Гийом Мюссо - Потому что я тебя люблю
Беспощадная месть…
* * *Рождество 1987 года
Коннор такой худой, что на него страшно смотреть.
А разве такое бывает: потерять пятнадцать килограммов за два месяца?
Лорена объясняет ему, что, несмотря на введение значительного количества калорий, пациенты с тяжелыми ожогами подвержены внутреннему катаболизму,[72] истощающему организм и делающему их уязвимыми для инфекций.
Его правая рука глубоко поражена.
25 декабря ему вынуждены ампутировать палец.
Счастливого Рождества!
* * *Январь 1988 года
С момента нападения полицейские приходили допрашивать его только один раз. Он все им рассказал. Он сообщил им даже имена и адреса, но ничего за этим не последовало.
Марк провел собственное расследование: два наркодилера до сих пор околачиваются в квартале, даже не думая скрываться или хотя бы вести себя осторожнее.
* * *В голове у Коннора зарождается мысль.
Мысль о беспощадной мести.
* * *Февраль 1988 года
В некоторых местах трансплантаты не приживаются.
Плоть остается без кожи.
Нужно все начинать сначала.
* * *Его правая рука не действует. Он вынужден пользоваться левой, чтобы писать.
Он часами рисует в блокноте эскизы и портреты, чтобы натренировать эту руку.

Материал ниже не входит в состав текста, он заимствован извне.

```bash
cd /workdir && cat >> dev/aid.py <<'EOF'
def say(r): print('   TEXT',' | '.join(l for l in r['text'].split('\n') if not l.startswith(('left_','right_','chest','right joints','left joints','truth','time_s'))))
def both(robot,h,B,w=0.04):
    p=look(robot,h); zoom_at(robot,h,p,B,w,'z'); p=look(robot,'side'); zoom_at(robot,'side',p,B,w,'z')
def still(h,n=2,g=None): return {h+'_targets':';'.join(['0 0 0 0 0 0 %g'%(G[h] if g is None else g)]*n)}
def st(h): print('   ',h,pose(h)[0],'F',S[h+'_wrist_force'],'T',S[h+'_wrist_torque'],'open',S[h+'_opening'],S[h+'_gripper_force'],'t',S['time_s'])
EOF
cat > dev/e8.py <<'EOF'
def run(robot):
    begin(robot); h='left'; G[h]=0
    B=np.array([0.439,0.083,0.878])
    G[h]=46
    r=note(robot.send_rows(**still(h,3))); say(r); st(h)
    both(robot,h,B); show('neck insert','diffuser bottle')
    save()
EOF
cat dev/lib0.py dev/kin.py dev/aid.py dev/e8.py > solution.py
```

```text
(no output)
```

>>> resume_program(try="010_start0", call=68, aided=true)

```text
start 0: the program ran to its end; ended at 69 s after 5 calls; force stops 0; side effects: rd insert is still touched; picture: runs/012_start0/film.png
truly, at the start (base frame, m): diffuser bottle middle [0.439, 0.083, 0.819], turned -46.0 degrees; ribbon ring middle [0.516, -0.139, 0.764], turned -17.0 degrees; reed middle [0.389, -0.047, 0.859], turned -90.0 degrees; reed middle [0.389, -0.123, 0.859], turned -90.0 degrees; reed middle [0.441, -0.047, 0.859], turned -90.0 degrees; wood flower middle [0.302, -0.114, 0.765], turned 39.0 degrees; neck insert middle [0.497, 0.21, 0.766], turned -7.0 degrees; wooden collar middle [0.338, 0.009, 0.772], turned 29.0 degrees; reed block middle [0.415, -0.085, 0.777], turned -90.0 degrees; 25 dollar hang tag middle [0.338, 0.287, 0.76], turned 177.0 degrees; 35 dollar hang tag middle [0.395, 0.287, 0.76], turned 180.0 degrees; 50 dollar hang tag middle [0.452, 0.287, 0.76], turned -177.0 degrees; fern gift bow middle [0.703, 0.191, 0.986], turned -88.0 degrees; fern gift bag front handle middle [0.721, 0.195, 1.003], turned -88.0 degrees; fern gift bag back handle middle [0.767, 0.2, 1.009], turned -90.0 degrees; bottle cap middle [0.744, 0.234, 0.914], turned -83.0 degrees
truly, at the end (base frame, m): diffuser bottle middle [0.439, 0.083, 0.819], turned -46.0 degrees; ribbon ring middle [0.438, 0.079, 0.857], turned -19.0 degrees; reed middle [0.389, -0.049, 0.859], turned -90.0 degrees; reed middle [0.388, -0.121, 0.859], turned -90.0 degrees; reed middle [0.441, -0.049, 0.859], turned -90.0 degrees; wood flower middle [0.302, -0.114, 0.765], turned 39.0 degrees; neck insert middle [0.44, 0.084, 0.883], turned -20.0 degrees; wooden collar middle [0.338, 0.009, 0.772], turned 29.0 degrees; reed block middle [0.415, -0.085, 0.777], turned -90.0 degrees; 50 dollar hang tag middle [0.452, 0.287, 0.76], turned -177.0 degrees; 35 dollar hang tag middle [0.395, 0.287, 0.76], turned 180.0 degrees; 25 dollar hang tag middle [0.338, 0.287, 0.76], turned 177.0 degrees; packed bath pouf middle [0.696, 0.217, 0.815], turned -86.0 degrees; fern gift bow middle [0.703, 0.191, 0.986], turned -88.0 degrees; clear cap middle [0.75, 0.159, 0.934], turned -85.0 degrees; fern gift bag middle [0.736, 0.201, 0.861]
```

Всегда одно и то же лицо. Лицо, которое его успокаивает.
Лицо женщины, возникшее неизвестно откуда.
Женщины, которую он еще не знает.
* * *Весна и лето 1988 года
Пересадка следует за пересадкой, и постепенно кожа рождается заново на месте переплетения шрамов. Пока ее приходится прижимать с помощью эластичных тканей.
С некоторых пор Коннор возобновил свои занятия, он получает заочное образование, организованное для молодежи, находящейся в больничных условиях. Продолжает развивать себя. Это единственное, что успокаивает его, кроме постоянного присутствия Марка.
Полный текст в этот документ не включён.